It took less than a day for my happiness at Trump losing the election to fade. Perhaps Alex Trebek’s death darkened my mood. Maybe I’m just in the habit of feeling gloomy after everything else that’s happened this year. My garage is getting colder and I’m getting grumpier.
I still don’t see the light at the end of the tunnel. We’re as divided as we ever were and Mitch McConnell is still in power. At least two of the nine Supreme Court justices are supremely unqualified for the position they hold. The pandemic is surging, with disturbing news about a mutation through minks bad enough that Denmark is killing all of the little creatures they can find.
We still have systemic racial injustice. We still have greedy corporations acting without accountability. We still have more problems than solutions, and people are dying.
I think Biden is probably a good and decent man.
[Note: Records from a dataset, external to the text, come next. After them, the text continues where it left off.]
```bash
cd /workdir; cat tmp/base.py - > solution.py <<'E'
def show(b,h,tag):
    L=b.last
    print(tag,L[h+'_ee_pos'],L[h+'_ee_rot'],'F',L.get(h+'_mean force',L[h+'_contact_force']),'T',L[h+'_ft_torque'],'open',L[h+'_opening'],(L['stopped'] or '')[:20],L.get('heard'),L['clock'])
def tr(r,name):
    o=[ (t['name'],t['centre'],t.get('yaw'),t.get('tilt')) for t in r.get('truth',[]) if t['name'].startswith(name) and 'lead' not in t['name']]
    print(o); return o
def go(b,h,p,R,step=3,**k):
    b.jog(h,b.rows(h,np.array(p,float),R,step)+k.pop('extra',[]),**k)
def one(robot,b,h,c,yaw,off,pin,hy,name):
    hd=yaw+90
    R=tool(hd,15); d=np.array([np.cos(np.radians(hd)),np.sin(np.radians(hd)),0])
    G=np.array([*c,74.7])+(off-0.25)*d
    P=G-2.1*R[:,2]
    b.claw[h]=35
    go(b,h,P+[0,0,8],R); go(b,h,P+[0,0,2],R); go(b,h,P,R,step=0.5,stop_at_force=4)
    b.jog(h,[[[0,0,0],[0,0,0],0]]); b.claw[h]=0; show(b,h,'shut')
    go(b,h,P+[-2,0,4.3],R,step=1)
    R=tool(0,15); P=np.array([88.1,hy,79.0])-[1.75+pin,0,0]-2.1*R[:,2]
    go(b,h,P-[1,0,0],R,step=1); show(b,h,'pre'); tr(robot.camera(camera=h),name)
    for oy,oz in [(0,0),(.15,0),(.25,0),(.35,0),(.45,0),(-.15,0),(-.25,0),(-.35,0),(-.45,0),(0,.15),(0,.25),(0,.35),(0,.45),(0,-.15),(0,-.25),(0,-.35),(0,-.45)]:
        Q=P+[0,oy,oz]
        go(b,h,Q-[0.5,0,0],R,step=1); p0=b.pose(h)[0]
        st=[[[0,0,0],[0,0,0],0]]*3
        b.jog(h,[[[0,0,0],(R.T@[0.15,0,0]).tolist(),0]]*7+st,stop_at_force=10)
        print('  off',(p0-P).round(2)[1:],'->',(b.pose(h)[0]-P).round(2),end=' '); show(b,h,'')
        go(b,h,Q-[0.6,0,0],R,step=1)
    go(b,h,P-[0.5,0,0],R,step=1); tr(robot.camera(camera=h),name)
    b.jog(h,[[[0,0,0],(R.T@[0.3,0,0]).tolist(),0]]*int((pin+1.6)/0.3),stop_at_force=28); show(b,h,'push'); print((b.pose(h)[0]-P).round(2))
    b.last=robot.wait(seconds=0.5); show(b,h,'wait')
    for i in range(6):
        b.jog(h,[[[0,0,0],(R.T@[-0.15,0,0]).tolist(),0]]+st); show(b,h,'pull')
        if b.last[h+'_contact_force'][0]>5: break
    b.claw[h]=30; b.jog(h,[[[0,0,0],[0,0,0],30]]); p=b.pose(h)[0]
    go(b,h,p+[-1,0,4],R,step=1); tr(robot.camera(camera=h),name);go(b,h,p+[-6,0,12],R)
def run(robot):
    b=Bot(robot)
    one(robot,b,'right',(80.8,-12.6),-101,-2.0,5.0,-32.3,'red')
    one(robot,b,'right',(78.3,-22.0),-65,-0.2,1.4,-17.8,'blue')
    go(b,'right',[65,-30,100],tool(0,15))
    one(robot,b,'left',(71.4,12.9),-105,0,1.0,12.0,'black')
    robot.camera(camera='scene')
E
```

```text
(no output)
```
But what can he do?
Let’s face it… the run-off elections for the senate seats in Georgia are a long shot. This is Georgia we’re talking about. The same place where Stacey Abrams had her election stolen from her.
Biden is going into power with his hands tied. The GOP that produced Donald Trump is still in power and they will not allow Biden to do the things necessary to right the ship. The GOP will continue their hypocrisy, their blind war against progressive idealism, and the mess will continue to pile up.
The problem, at least for me, is a matter of hope. I just can’t bring myself to hope anymore. Yesterday, DoomScrolling was replaced with HopeSurfing, and I could only ride the wave for so long. In my experience, to hope is to set yourself up for pain in the form of disappointment or worse.
Hope and hurt are both 4 letter words.
It’s a bleak, secret truth, but it’s not the end. Whether there is hope of success or not, we keep trying. We write the next chapter. We clock in and do the work. We keep going in spite of hopelessness.
We have to continue paying attention and calling out racial injustices. We have to hold the people we elect accountable. We have to remember that black lives matter as matter as much as white lives, and that “all lives matter” is a lie as long as anyone is put in danger based on the color of their skin.
We have to remember that trans rights are human rights.
Different is not the same as lesser. Different is just different.
We have to keep doing the work, even if there is no hope of changing the world. Even if the work is just pouring your heart into a blog that hardly anyone reads. It’s not about hope. It’s about doing what’s Right.